Fox Kids dedim ya şimdi bunu ancak liseliler ve çizgi film manyakları hatırlar,2005'e kadar kablolu televizyonda böyle bir çizgi film kanalı vardı ve yayın akışı harikaydı.içimi bayan pembe dizi jr. kalitesindeki Prenses Sissi haricinde neredeyse her çizgi dizisine bayılırdım.Şimdiki TRT Çocuk dizileri gibi didaktik ötesi değillerdi,yer yer absürdlerdi,büyükler için yapılmış izlenimi verirlerdi,bazen korkuturlardı ama izlemesi acayip zevkliydi!Kedilere karşı örgütlenmiş casus köpekler,kene kostümünde bir süper kahraman,talihsiz ötesi bir korsan,zavallı bir kedicik...Sadece bunlar yoktu tabii! Normal bir Amerikan ailesinin(!) son derece normal oğlu Louie Anderson'un anıları,komedyen Howie Mandel'in hayatından izler taşıyan küçük Bobby,ve dünyanın en iyi sınıfı olduğuna inandığım 402 nolu sınıf...Hepsini anlatabilirim ama anlatmaya kalksam buradan memleketime yol olur,ben de çizgi dizi bağımlılığımın bir sonraki safhasına gelemem.

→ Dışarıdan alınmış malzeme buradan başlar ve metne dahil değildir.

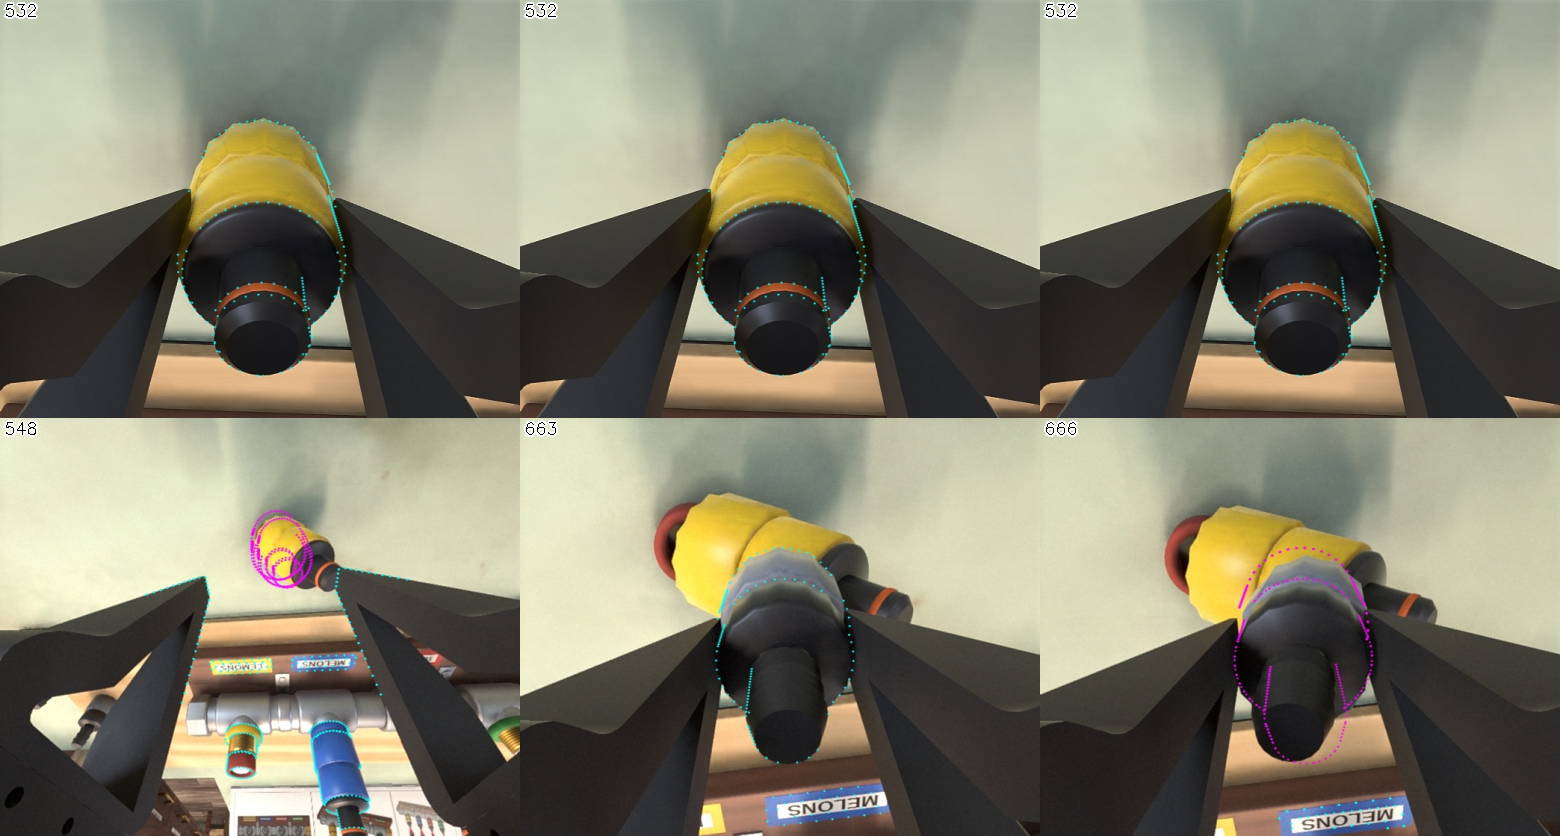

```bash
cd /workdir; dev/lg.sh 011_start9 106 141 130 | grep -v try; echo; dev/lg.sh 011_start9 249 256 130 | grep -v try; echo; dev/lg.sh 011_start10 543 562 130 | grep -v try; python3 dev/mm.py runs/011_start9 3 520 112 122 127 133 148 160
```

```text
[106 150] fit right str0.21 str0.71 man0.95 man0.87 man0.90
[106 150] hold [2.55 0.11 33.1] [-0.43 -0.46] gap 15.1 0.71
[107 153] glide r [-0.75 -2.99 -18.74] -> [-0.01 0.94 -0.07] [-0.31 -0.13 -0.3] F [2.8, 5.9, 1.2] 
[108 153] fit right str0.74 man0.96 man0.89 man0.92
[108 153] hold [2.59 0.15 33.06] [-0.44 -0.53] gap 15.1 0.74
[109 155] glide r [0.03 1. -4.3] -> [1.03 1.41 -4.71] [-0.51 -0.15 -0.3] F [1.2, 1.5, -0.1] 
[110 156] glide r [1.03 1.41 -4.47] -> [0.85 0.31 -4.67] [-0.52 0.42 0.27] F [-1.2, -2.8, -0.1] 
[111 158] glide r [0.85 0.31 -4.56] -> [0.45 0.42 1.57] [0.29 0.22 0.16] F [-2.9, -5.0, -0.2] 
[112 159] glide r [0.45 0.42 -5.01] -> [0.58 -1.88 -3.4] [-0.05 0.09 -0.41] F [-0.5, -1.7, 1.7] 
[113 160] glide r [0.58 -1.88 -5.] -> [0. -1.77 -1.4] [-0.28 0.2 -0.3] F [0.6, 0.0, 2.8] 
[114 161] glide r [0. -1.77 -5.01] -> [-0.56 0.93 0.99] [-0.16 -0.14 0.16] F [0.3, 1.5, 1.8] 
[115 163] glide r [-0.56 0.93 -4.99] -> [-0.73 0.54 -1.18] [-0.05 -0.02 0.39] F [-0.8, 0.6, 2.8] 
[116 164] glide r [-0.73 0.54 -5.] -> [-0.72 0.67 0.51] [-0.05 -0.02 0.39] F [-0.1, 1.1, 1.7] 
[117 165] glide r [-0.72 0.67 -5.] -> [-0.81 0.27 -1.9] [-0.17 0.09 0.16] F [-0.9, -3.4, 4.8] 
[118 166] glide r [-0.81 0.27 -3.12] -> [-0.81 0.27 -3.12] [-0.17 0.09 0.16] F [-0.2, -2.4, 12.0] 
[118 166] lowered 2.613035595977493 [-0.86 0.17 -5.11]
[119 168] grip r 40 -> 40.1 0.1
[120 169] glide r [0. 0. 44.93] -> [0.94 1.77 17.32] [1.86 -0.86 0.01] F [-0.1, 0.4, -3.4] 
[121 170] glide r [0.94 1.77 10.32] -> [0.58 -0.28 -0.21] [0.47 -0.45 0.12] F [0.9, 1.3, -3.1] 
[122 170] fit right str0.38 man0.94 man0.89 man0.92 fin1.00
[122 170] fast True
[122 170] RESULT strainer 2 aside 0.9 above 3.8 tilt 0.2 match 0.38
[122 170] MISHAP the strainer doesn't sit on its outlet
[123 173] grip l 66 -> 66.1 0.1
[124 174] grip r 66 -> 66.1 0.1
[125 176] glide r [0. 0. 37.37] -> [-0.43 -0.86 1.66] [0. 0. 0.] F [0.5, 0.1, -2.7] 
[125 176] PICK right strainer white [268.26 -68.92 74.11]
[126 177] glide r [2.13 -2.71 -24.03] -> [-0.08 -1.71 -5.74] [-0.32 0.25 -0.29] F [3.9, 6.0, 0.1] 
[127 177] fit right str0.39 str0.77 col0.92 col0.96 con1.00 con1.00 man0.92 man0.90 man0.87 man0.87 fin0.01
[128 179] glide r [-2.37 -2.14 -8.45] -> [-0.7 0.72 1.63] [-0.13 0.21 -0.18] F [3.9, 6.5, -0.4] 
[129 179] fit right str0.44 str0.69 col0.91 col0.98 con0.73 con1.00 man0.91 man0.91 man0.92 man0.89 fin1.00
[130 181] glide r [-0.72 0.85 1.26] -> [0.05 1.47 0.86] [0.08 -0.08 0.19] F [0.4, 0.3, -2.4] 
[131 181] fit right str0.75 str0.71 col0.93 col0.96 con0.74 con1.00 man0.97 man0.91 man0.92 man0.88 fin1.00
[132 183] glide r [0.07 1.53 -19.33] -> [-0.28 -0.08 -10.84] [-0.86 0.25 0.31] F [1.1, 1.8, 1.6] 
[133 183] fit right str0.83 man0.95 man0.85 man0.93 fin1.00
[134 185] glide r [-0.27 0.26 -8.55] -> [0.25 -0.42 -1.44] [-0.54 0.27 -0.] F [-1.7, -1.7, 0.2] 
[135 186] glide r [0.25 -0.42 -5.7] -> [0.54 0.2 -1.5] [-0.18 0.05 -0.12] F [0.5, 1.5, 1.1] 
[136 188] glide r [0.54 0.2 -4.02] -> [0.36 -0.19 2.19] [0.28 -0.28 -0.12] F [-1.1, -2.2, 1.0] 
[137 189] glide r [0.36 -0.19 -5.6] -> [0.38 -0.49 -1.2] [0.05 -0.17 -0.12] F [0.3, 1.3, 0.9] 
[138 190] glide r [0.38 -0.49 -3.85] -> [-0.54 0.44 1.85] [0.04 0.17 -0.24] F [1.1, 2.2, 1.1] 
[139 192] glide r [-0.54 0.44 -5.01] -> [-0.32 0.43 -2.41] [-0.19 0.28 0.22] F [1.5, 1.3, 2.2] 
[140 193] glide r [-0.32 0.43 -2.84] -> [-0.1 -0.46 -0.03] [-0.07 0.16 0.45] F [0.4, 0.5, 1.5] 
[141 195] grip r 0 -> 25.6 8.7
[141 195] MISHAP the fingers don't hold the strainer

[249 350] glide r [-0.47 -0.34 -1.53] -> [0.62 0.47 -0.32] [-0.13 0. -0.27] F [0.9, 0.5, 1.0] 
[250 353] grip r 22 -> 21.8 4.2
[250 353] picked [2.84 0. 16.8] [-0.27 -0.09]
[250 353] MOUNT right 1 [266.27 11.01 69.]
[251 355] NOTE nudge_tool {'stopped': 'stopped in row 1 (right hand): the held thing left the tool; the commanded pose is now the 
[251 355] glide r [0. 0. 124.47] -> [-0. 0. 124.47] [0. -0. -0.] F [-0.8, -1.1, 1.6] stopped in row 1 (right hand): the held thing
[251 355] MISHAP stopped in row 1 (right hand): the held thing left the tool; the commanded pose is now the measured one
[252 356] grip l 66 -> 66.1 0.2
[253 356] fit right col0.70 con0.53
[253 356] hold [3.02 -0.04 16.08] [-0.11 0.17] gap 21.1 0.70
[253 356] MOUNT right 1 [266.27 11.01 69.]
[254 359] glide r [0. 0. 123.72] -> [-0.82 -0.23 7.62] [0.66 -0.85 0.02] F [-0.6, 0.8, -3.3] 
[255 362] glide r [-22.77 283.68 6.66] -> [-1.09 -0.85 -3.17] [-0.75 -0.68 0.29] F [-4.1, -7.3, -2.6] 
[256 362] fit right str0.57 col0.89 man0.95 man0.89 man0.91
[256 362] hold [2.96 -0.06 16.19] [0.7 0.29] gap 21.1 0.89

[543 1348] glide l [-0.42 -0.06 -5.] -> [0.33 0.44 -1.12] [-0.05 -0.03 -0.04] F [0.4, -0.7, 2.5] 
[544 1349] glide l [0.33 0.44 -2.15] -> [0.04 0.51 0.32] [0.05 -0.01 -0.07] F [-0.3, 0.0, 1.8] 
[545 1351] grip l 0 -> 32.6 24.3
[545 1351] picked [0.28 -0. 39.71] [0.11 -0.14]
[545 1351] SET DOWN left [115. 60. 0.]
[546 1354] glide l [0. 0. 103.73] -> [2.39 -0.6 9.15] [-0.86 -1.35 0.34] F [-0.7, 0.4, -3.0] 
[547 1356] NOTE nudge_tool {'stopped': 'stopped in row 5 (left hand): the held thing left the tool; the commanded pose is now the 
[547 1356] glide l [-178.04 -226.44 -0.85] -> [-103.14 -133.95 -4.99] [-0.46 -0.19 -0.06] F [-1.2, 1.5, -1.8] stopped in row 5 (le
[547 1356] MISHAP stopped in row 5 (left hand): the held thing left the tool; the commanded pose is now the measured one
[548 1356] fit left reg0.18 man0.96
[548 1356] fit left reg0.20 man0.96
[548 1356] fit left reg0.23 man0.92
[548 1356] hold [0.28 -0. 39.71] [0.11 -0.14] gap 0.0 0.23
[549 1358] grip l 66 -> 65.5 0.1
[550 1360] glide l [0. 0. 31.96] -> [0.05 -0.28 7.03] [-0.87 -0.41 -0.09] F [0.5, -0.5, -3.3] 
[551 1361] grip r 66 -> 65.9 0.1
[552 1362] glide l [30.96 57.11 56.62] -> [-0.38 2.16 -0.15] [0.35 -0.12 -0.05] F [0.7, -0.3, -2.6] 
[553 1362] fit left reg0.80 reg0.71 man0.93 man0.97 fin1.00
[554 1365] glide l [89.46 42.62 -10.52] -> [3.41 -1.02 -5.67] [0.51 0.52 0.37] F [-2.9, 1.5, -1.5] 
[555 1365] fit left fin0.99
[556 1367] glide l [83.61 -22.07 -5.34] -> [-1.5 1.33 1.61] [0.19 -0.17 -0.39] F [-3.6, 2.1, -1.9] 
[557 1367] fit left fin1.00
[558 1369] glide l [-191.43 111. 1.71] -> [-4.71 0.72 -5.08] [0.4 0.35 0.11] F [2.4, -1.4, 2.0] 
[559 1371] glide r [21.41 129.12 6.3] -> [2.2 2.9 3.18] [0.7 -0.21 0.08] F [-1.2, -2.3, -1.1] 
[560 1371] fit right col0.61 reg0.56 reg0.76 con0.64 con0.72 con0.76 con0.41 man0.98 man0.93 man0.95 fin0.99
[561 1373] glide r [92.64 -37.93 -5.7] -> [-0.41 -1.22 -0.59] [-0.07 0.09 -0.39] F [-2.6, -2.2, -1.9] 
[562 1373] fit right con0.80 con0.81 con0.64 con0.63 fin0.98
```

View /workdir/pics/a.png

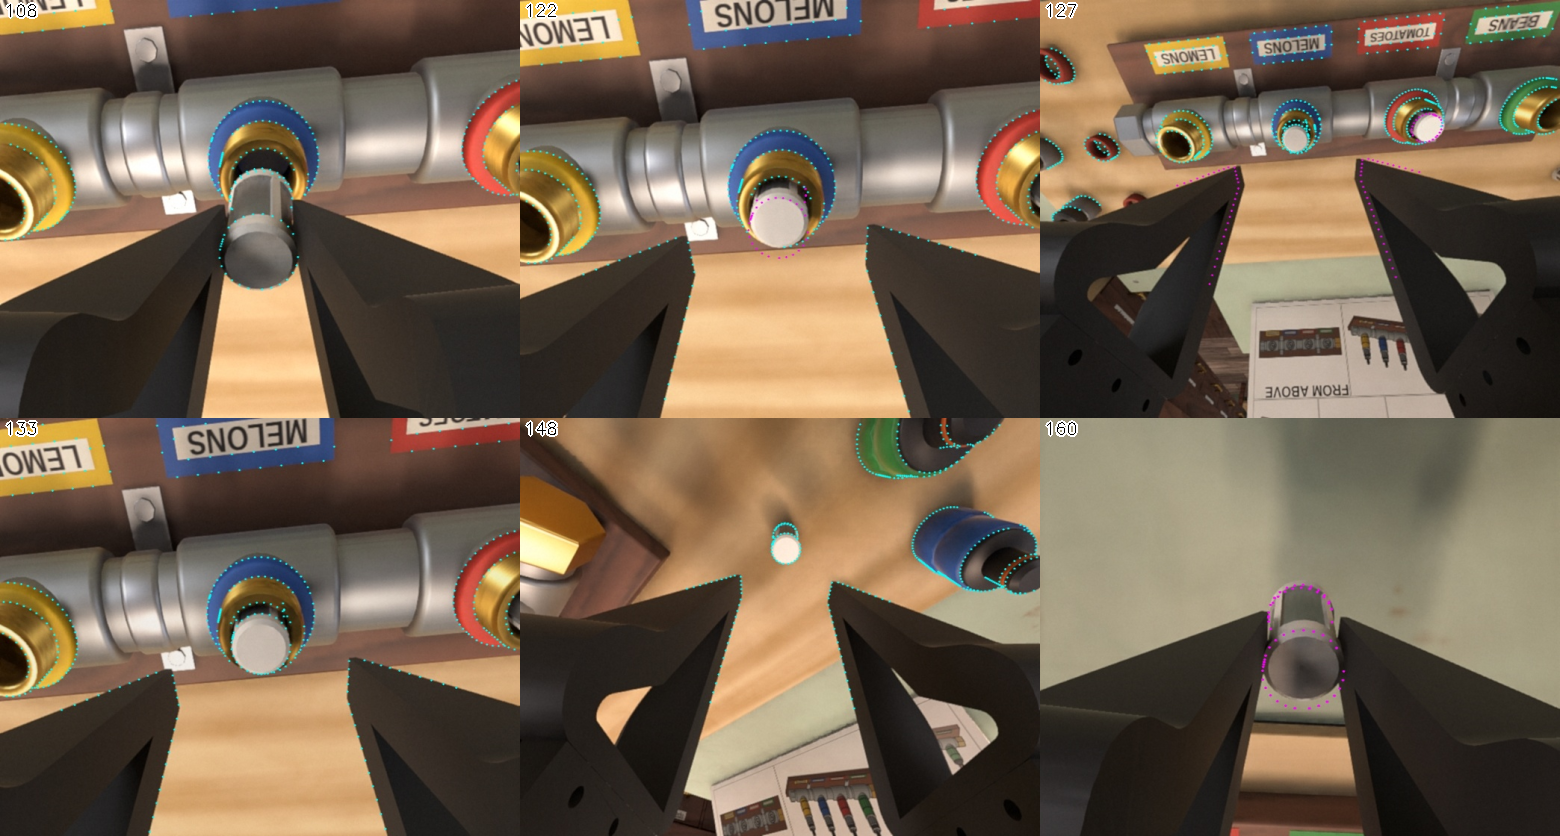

2005'te Fox Kids,Fransız Jetix şirketine satıldı ve sonrasında ABD'de 4Kids,Avrupa ve Türkiye'de ise Jetix olarak anıldı.Jetix sonradan boka dönse de bu kanalın ilk zamanları dadından yinmezdi.Eski kahramanlarımızın bazılarının yanına biz yapsak dayaktan öleceğimiz şakaların sahibi cool Kanadalı Andy,bütün kızların favorisi olan W.I.T.C.H ve dünyanın en komik süper kahramanı Kaptan Flamingo.Sonradan yenileri de eklendi ama Jetix,Fox Kids'in absürt ötesi,aşırı komik çizgi filmleriyle kıyaslanıyordu sürekli.Nitekim 2010'da kanal kapandı ve kablolu tv'de yerine Nickelodeon,diğer platformlarda ise yerine Disney XD geldi.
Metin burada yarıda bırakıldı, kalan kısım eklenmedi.